Слушатели хохотали до слез.

— Ну, и коровы выздоравливают?

— Выздоравливают! От этой процедуры они почему-то не умирают. От сибирской язвы некоторые тоже не умирают. Но ведь известно, что далеко не все заболевшие животные погибают от «сибирки», даже если их и вовсе оставить в покое! Я так и сказал этому ветеринару. Ну и, как всегда, решил сделать опыт. Мы взяли четырех коров, пригласили нескольких фермеров и заразили всех четырех коров «сибиркой». Будьте уверены, я дал им отличную дозу бактерий. И что ж вы думаете? Все коровы, разумеется, заболели. Луврье над двумя из них проделал свою варварскую процедуру. Зверское лечение спасло одну. Но из тех двух, которых не терзали, только одна умерла, а другая взяла и выжила. Вот вам и лечение!..

— Погодите, это еще не все, — вмешался Ру, — главное впереди. Луврье, конечно, шарлатан. Но все это помогло нам в другом. Вы расскажите, господин Пастер.

Пастер кивнул. Хотя, признаться, рассказывать об этом не собирался. Он суеверно боялся, что надежды его не оправдаются.

Он неохотно начал:

— Дело в том, что оставшимся в живых коровам мы решили еще раз впрыснуть сибиреязвенную культуру. Серьезную дозу, очень серьезную… Коровы не заболели. На месте прививки не образовалось даже опухоли. Они оказались невосприимчивыми… Вот и все. А теперь, друзья, отдыхать.

Так он пресек дальнейшие расспросы. Так лаконично и невыразительно рассказал о прологе к «Meленскому чуду», которым вскоре поразил мир.

На самом деле этот маленький эпизод послужил поводом для глубоких размышлений. Наконец-то Пастер впервые воочию убедился в том, что животное, переболевшее сибирской язвой, вторично ею не заболевает. Оно иммунизировано, организм его больше невосприимчив к микробам этой болезни. Как бы так сделать, чтобы животные могли заболевать легкой формой «сибирки» и — приобрели иммунитет к дальнейшему заражению? Что бы такое тут придумать?

Вот вопрос, который отныне мучил и его и его ближайших сотрудников, этих замечательных молодых ученых, которые так много ему помогали и частенько подсказывали некоторые вещи из области медицины, о которых он понятия не имел. Они мучились этим вопросом, обсуждая его со всех сторон, и пока не приходили ни к каким выводам.

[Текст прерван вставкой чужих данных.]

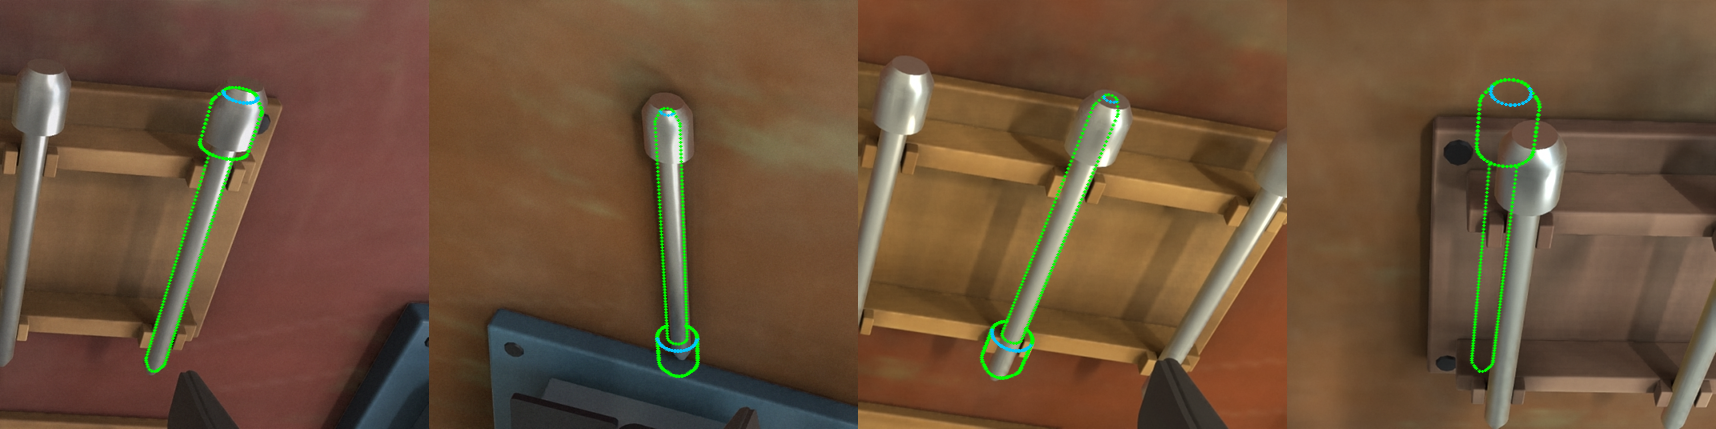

В лаборатории Пастера это стало навязчивой идеей — как заставить зловредных микробов превратиться в полезных, как поставить их на службу человечеству? Из убийц превратить в покорных слуг…

Так от брожения перешел Пастер к возбудителям заразных болезней. От них к идее предупреждать эти болезни. А несколько позже — к врачеванию. Он, химик и минералог, всю жизнь считающий, что незаконно занял место во Французской Академии медицины…

Пастер думал не только о спасении от сибирской язвы. Склонный к обобщениям, он всегда считал, что частный случай в науке — это всего лишь частный случай, как бы значителен он ни был. Дело ученого — искать законы природы, которые имели бы универсальное хождение.